A couple that stand out to me are as follows: The risk of death to a newborn delivered by c-section to a low-risk woman is 1.77 deaths to 1,000 live births.

The risk of death to a newborn delivered vaginally to a low-risk woman is only 0.62 per 1,000 live births. (Marian MacDorman, PhD, et al., “Infant and Neonatal Mortality for Primary Cesarean and Vaginal Births to Women with “No Indicated Risk,” United States, 1998-2001 Birth Cohorts,” Birth: Issues in Perinatal Care 33, no. 3 -September 2006) Between one and two babies per 100, will be accidentally cut during a c-section, according to The Coalition for Improving Maternity Services, (CIMS).

The title of the article, “Beating the odds” is sad. Now, pushing one third of all births in the United States are cesarean sections.

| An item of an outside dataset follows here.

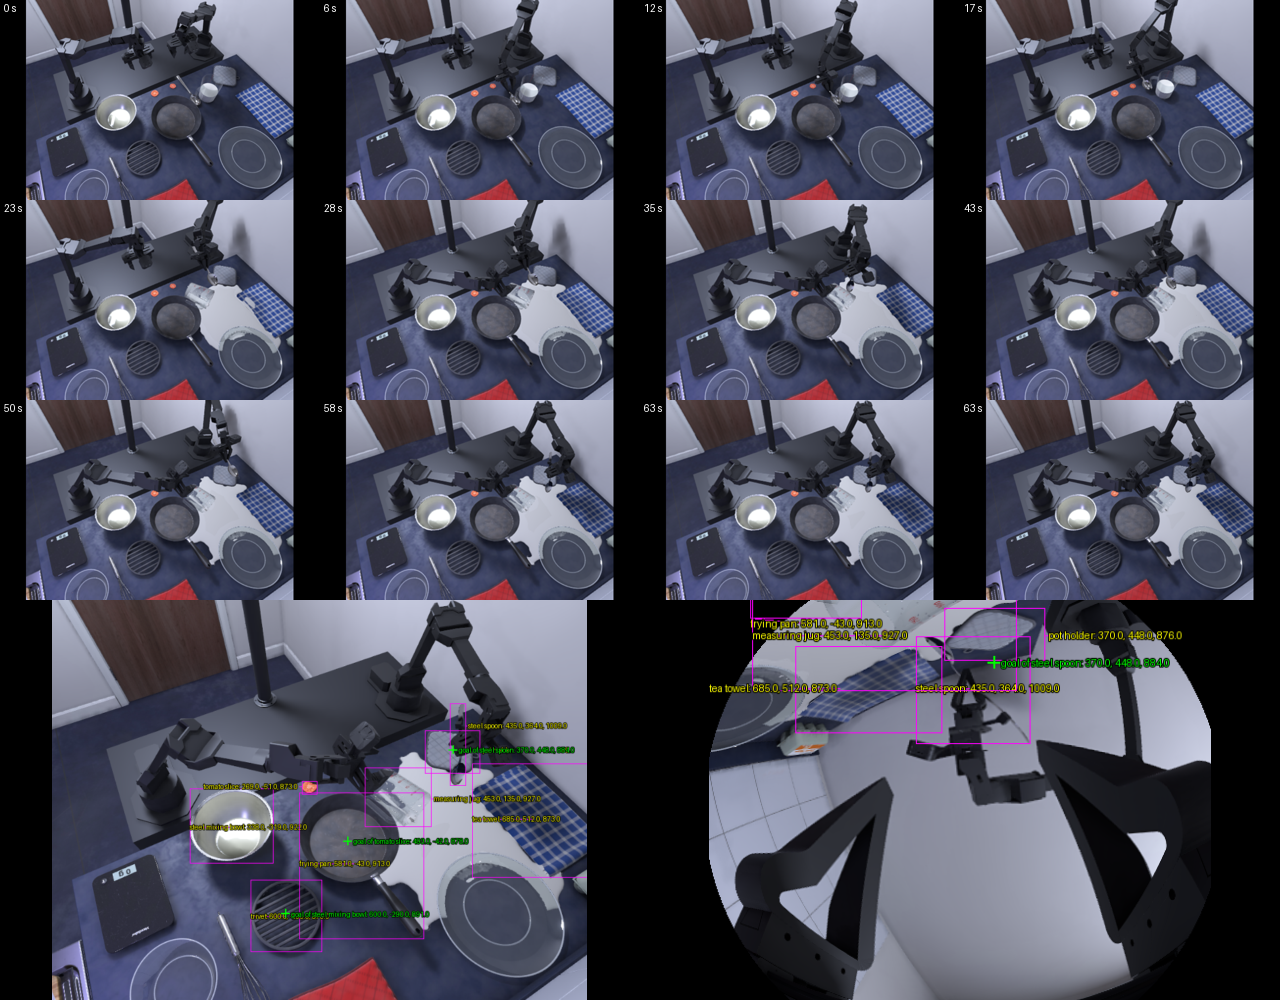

It’s a shame to pat ourselves on the back for being on target locally with that terribly high rate. Not when the United States is tied for second-to-last place with Hungary, Malta, Poland and Slovakia for neonatal mortality in the industrialized world. (Save the Children, 2006)

I am not an angry person who is seeking debate on this matter. I am merely another woman in the Miss-Lou who is hoping our local maternity care is finally leaving behind the technological birth machine with its one size fits all mentality.

Are we moving into options for birthing women, some who desire to bid farewell to the high-risk interventions they feel forced in to, or are we still running our hospitals and offices based on fear of litigation, greed, and sheer convenience, much at the expense of our area moms and babies?